Hydroxyethyl starches are esterified, amylopectin-containing starch molecules that remain in the intravascular space following administration due to its high molecular weight and large number of varying sized molecules. The differences between tetrastarch, pentastarch, and hetastarch are the average molecular weight of the particles and the degree of substitution of glucose units on the starch molecule with a hydroxyethyl group. Hetastarch has the highest average molecular weight (450 kDa), with pentastarch (260 kDa) and tetrastarch (130 kDa) having lower average molecular weights. The molecular weight of the product and the degree of substitution (HES 0.5, pentastarch 0.45, tetrastarch 0.4) determines the exerted COP of the fluid and the degradation time. The higher the substitution with hydroxyethyl groups, the longer the fluid will persist in the intravascular space. Therefore, hetastarch lasts about 24 hours after administration, while pentastarch and tetrastarch last about 12 hours or less. Serum α-amylase degrades the hydroxyethyl starches, and elimination occurs through the kidneys and the reticuloendothelial system.
The synthetic colloids, especially the higher molecular weight starches, have been associated with side effects, including coagulation abnormalities (inhibition of vWF and Factor VIII) and increasing the potential for volume overload. Recent studies in humans with sepsis have shown a relationship between the use of artificial colloids and an increased need for renal replacement therapy. Because of these findings, artificial colloids are now reported as contraindicated in humans with sepsis. Although coagulation abnormalities have been shown in the laboratory, no veterinary studies have proved detrimental clinical coagulation effects with the use of HES. In addition, no veterinary study has shown adverse effects on the kidneys. Alternative therapies for maintaining intravascular volume are less available in veterinary patients (e.g., albumin solutions), and because there is no published adverse affects, the use of artificial colloids continue to be used for septic patients and those in cardiovascular shock.

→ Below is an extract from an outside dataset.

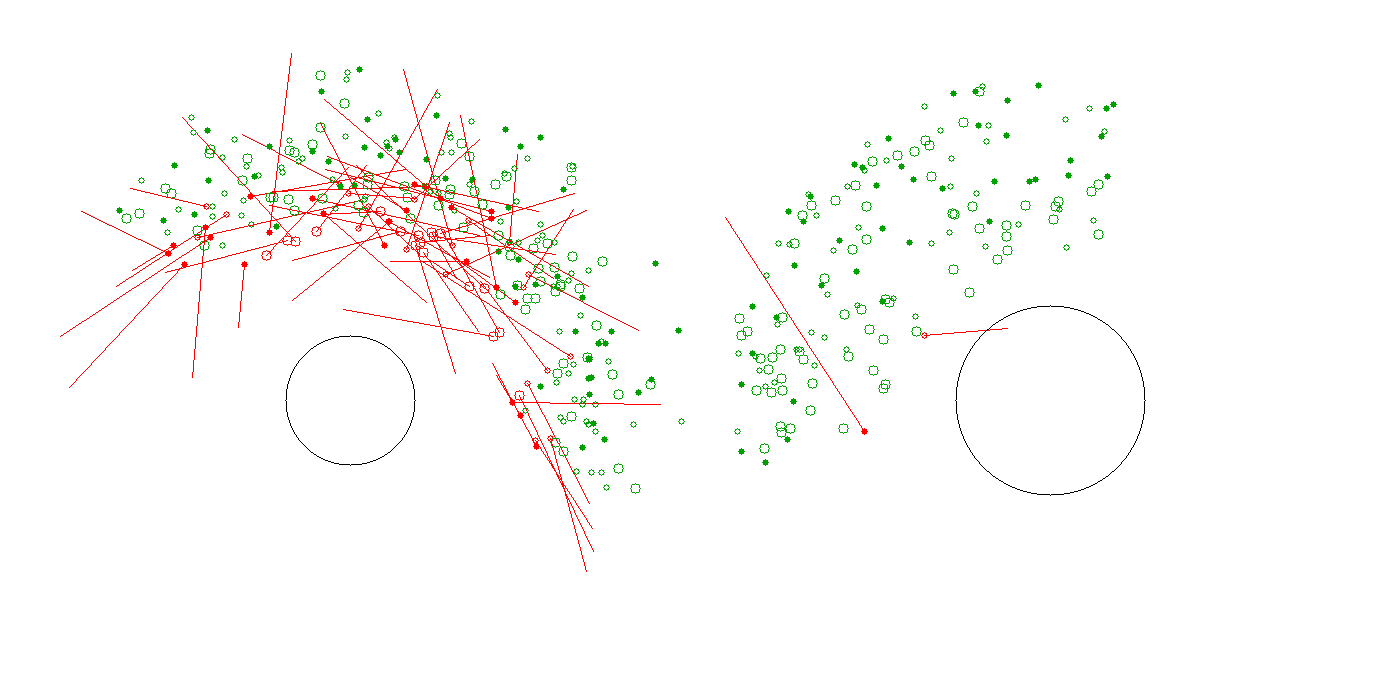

Dogs and cats presenting to an ER with significant blood loss can benefit from the administration of blood products to replace losses. Component therapy is the most ideal, as the patient receives only the part of the blood that is needed, decreasing the chance for immune reaction and volume overload. Component products include packed red blood cells (pRBC) and plasma. Fresh frozen plasma (FFP) is plasma that is immediately separated from the red cells after collection, and has been stored frozen for less than a year. FFP contains all coagulation factors, including vWF and factors V and VIII. After 1 year of storage, the plasma is called frozen plasma (FP), as the labile factors break down, causing inactivation of vWF and factors V and VIII. Therefore, FFP should be used if the patient is being treated for diseases in which these factors are necessary (vWF deficiency, DIC, etc.). FP is often used to treat anticoagulant rodenticide toxicity, as all factors affected by the toxin are contained in FP.
Fluid therapy is a mainstay of treatment for veterinary patients presenting to an emergency room with severe dehydration and cardiovascular shock. The fluid type, amount, and frequency administered depends on the underyling disease process, severity of signs, and manifestation of tissue hypoxia. Use of a fluid plan tailored to the specific patient, and with continued monitoring of response to therapy, will lead to resolution of tissue hypoxia and an improved outcome.